To put if in laymen's terms, eugenics is basically breeding by natural selection. It's taking the healthiest, fittest, most genetically "superior" members of society, and breeding them, and discouraging the "inferior" from breeding.

The ethical issues should be obvious. First, when I say "superior" and "inferior", I'm not referring to race or anything. I mean, people who are genetically "stronger" or "fitter", or healthier, or however you put it.

The problem is, who decides what is "better"?

As for me, I think eugenics is OK if we are unbiased in how we implement it; ensure truly that people aren't discriminated on the basis of race or nationality or something like that. Then, we can encourage or implement the breeding of the fittest. The reason is because this can help push the evolution and health of our own species.

If you wish to read it more in detail, here is the entire page on eugenics
http://en.wikipedia.org/wiki/Eugenics#Suggestions_and_ideas

Eugenics should only be used to further the advances of gene splicing technology, once the superior genes are created/ bred, they should be spliced/replicated and implanted in those that need it.
Now, If the technology were there ,Then this would be a truly altruistic society.
 
I would not object to eugenics being practiced by couples who used technology in an attempt to have what they considered to be the best possible children. I would not object to abortion due to dissatifaction with some analysis of the embryo.

It is eugenic programs run by politicians that are abbhorrent. Almost anything run or regulated by politicians seems to become a mess.
 
What if you have the genes for one trait such as being very intelligent, but not being physically fit or have a disease? If you sterilize that person to prevent their flabbiness from being passed on you would eliminate their genes for intelligence.
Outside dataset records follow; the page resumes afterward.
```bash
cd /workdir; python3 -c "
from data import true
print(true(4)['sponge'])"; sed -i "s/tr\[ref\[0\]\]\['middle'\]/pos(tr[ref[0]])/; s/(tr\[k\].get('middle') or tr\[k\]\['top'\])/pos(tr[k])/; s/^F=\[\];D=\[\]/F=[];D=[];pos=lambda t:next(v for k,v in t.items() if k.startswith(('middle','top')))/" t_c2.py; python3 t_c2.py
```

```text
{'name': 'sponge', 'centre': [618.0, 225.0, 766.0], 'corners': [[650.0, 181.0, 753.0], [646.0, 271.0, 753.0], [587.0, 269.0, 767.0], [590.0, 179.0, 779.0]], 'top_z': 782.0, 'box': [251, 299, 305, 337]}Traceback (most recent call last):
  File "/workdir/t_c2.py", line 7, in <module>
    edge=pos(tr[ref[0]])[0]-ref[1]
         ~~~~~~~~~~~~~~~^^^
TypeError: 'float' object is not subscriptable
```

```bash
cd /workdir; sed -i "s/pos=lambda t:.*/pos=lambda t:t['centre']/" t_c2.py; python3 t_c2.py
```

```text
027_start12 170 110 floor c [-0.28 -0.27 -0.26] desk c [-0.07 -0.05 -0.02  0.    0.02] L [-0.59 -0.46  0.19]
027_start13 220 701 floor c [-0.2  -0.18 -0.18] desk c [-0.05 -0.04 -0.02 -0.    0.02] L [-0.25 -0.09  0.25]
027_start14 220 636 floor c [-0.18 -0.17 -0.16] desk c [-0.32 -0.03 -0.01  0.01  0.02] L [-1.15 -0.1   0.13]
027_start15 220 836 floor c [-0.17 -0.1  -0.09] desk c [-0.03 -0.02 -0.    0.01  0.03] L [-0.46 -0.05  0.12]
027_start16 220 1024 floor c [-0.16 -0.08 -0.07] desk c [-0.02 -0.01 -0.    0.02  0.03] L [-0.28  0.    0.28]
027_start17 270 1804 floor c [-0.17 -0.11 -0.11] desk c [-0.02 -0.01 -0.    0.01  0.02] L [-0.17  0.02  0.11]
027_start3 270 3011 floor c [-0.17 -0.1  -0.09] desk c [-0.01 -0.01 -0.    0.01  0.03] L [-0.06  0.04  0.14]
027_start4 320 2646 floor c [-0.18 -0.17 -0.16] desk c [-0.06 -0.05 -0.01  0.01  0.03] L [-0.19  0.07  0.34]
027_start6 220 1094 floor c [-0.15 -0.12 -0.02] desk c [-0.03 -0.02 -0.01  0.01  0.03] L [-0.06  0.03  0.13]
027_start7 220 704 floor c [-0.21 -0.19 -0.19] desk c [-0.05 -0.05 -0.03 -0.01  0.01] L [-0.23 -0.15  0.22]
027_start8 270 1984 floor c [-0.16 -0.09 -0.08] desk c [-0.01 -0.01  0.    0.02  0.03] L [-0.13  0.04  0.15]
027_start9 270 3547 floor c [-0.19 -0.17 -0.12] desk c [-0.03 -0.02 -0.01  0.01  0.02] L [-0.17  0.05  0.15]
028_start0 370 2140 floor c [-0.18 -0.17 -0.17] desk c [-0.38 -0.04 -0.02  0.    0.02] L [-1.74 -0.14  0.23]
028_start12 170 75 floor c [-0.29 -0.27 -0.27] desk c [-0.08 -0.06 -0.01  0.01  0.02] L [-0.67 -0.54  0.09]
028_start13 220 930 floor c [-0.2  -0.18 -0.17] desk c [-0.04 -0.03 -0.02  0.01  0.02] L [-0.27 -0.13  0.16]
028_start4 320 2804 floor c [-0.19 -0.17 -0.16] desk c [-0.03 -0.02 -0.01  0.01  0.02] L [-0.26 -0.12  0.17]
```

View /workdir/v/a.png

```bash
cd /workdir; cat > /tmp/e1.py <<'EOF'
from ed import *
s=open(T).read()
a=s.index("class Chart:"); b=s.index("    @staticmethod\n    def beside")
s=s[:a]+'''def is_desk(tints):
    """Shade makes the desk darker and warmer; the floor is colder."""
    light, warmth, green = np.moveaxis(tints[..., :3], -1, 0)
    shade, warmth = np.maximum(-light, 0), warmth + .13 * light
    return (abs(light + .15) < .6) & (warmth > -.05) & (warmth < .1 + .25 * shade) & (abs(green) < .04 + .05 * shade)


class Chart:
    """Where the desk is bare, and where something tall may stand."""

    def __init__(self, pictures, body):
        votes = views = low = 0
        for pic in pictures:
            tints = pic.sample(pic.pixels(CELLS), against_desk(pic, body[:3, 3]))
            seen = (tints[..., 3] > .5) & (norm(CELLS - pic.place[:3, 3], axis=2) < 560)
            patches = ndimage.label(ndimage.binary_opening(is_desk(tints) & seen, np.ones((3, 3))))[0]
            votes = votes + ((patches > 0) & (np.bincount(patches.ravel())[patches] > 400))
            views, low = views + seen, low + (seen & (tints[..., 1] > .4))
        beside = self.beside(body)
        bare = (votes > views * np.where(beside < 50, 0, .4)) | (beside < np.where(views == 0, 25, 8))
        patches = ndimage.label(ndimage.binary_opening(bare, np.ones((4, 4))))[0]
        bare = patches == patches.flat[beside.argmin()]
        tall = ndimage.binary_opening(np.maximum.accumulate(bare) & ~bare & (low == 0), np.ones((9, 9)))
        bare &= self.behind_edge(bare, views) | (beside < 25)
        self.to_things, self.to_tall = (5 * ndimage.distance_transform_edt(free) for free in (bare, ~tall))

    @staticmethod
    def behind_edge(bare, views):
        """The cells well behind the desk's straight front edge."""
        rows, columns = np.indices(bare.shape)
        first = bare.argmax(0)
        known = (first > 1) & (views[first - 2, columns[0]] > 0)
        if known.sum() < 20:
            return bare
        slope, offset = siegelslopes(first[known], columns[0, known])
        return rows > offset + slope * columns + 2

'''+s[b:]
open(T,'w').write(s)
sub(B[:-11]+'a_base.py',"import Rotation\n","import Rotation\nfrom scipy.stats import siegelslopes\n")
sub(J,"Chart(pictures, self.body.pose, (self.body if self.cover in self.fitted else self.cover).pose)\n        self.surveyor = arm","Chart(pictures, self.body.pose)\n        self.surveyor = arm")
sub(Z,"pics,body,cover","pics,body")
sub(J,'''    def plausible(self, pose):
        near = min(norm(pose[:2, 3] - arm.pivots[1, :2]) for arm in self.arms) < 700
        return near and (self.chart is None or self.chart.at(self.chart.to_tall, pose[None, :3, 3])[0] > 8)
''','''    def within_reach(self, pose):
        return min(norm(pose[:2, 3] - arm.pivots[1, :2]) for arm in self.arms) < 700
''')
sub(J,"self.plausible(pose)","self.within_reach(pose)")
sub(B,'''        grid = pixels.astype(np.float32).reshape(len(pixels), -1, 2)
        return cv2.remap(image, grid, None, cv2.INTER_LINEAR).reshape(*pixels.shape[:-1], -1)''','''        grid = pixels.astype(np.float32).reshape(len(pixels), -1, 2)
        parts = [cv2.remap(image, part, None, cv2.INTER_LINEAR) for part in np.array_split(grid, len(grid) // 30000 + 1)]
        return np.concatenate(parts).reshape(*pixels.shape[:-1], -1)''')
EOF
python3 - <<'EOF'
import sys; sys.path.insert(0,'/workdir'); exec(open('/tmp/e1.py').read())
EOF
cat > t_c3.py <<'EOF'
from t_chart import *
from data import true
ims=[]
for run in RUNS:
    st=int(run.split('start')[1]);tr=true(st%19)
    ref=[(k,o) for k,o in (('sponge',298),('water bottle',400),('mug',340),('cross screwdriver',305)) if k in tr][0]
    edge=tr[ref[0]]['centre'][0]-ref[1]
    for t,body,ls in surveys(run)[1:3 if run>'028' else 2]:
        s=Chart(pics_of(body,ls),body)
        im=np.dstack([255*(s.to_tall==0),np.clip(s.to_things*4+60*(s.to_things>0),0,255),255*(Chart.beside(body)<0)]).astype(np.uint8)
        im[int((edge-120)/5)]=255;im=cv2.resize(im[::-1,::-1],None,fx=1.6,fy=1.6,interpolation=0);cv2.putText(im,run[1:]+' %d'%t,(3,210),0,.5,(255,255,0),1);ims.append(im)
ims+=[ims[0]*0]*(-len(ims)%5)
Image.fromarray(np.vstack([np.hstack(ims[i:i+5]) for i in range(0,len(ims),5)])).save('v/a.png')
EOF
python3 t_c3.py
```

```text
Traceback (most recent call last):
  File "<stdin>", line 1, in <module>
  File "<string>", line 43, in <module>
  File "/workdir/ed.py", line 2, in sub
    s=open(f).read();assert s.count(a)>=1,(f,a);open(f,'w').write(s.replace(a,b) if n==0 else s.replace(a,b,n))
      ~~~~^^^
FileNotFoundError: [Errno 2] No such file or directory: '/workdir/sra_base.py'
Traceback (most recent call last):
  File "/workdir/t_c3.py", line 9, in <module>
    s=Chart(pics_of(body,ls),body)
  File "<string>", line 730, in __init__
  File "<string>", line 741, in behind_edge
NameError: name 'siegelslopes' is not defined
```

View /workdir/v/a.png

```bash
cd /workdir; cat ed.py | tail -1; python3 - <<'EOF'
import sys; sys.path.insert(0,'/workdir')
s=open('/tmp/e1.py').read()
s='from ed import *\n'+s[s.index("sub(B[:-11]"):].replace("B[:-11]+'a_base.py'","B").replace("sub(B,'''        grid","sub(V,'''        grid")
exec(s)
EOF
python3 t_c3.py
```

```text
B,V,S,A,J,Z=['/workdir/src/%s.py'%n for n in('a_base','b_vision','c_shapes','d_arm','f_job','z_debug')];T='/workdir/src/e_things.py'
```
And just because your parents were messed up doesn't mean you will be too. My grandmother had polio and can't walk without the aid of a brace. So she would have been sterilized. So then my aunt and mother who are healthy would have never been born. I think eugenics goes against nature. Genes are tricky little things. By eliminating one that you think is "bad" you might also be eliminating one that is good. Like the whole thing with malaria and sickle cell.